I hadn’t really thought about the benefits of allowing the kids to stay home say, on their birthdays, or to take some time off for a family vacation, but after watching this video and reading some of the comments, I can see the attraction. We have certainly had some GREAT family vacations and I know that the boys will remember playing “Settlers of Catan” with me and Kevin because we have truly had some great laughs from that game.

So why wouldn’t I want to do something like that more often? Why am I so hard-nosed when it comes to them going to school?

Now granted, I’ve allowed them to take the rest of the day off after they got their braces put on – I’m not cruel.

But I am hard. And I’m strict. And though I think that’s a good thing, that it teaches them some valuable lessons, I also think I could relax my choke hold a bit and allow them to have fun once in a while.

I really like the idea of allowing the kids to take off on their birthdays. Jazz’s birthday always falls on spring break (except for last year for some reason), so he’s always off on his birthday.

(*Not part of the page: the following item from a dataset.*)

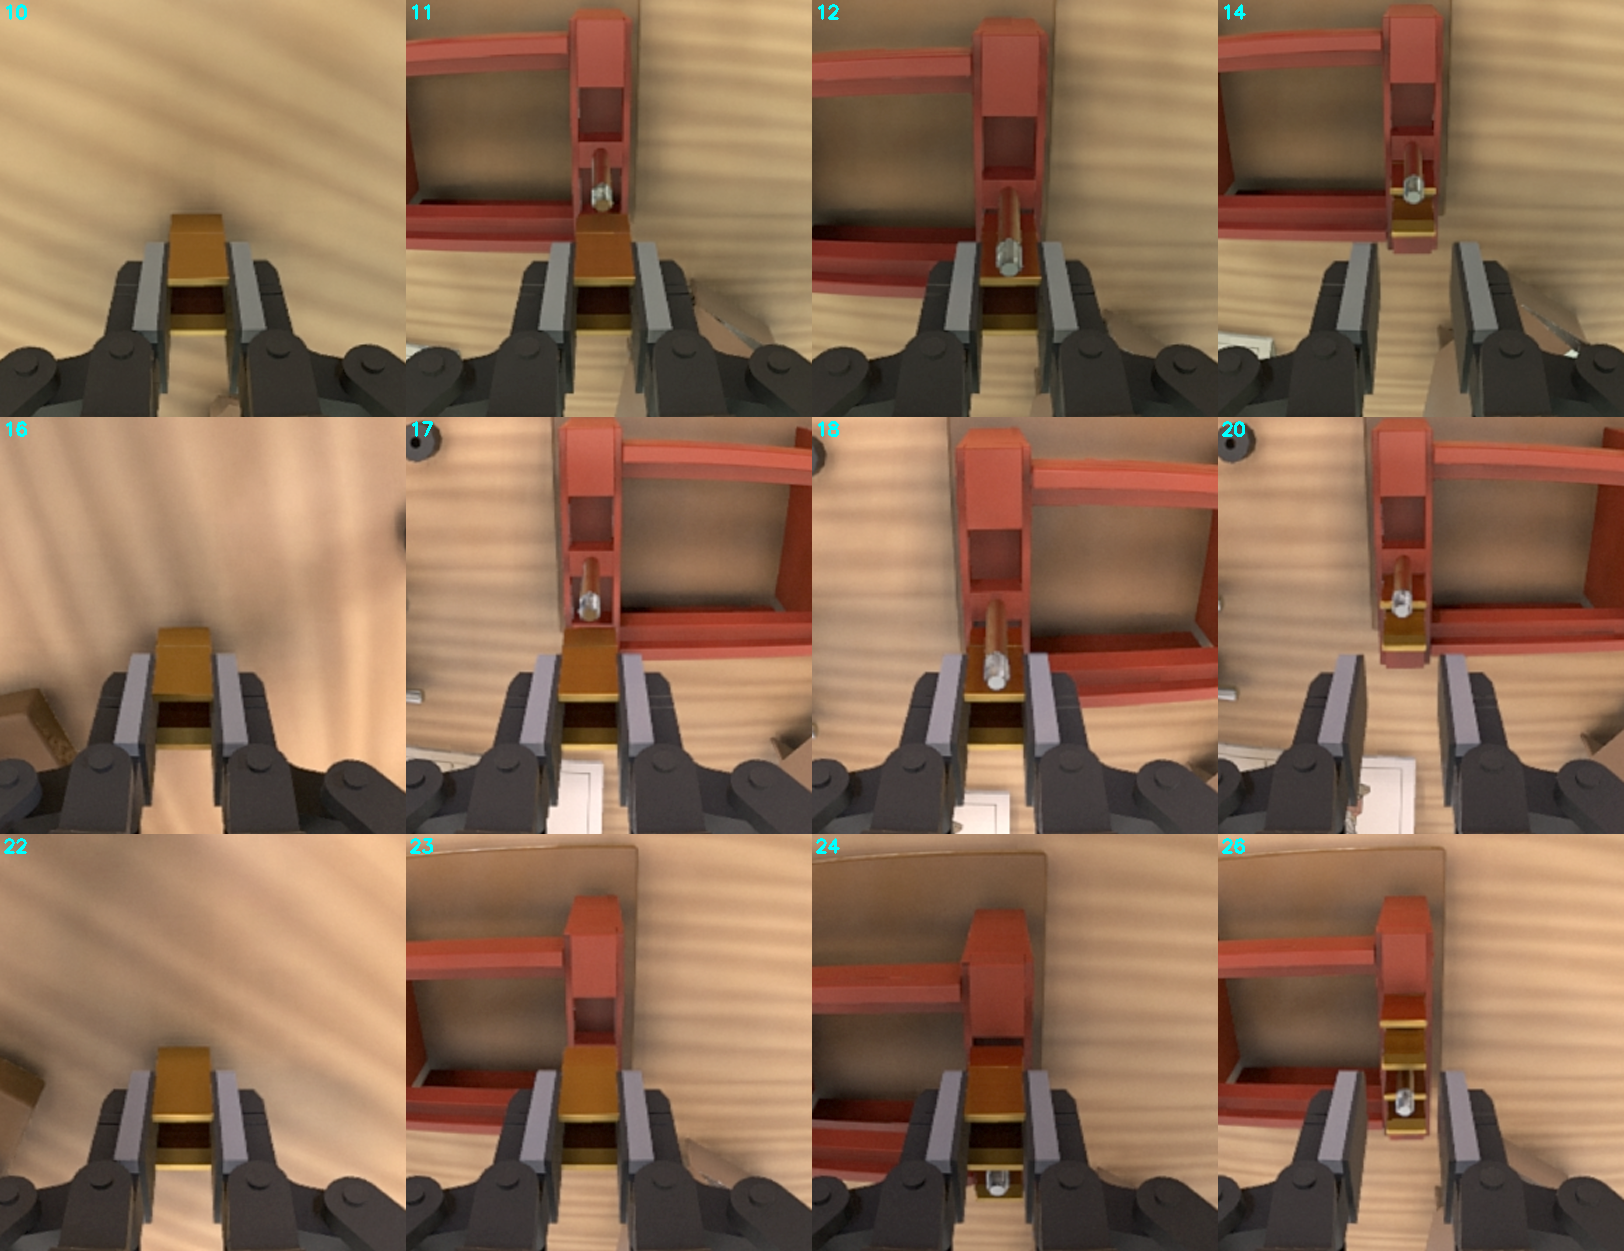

But Dude nearly always has to go to school on his birthday and you know what? Why not allow the kid to take his birthday off this year? He’ll be 18, that’s definitely a reason to celebrate, right? I mean, what’s the big deal? It’s only one day.

BUT – if he misses his birthday, he’ll ruin his perfect attendance record. Yes, as of now, Dude has not missed one day of high school (any absences have always been excused). If he can continue this streak, he’ll be recognized at graduation and given an award.

And I’m insanely proud of that accomplishment – though I often wonder if I’m more proud of it for him or for me. I skipped a lot of school when I was a senior (no reason, other than I was being a brat), and I think that part of me wants to make up for that through Dude.

Yes. I realize that’s not fair to Dude.

But another big part of me is proud of that because I think it sends a message, overall. That I thought it was important enough to make sure my kid made it to school every day and by doing that, I’m teaching him so many important life lessons. Or am I more concerned at being seen as “superior” in front of other parents?

And I realize his perfect attendance is no guarantee that he’ll be this super employee – he might be really lousy as a rebellious way to get back at me; I hope not, but I know it could happen.

I don’t know. I guess I always looked at the weekends as the boys’ days off and why would they need a day off during the week? They had two days off to goof around and be lazy. I guess I’ve never seen the need to take a day off during the week. They’re at school for six hours, not ten. And let’s not forget all of these piddly government holidays and breaks. To me, it just didn’t make sense for them to take off additional days.

Am I missing something?

I honestly struggle with this issue. And it’s not JUST this issue, it’s the whole “am I being too strict” issue. I’m pretty hard on my boys, especially when it comes to education and I suppose that’s because I desperately want them to succeed in life. Even though I realize that having a good education is no guarantee that that will happen, I think it’s an important leg up, so to speak.

But when I read the comments on this video, I realized that making those memories, that learning outside the classroom, is equally, if not MORE, important.

I don’t know. Just when I’m feeling like I have this whole motherhood gig “balanced” and I’m doing an okay job, I see videos (and read comments) about issues like this, and I wonder just how “well” I’m doing, you know?

What do you think – is it okay to allow kids to miss school occasionally for vacations, field trips or mental health days?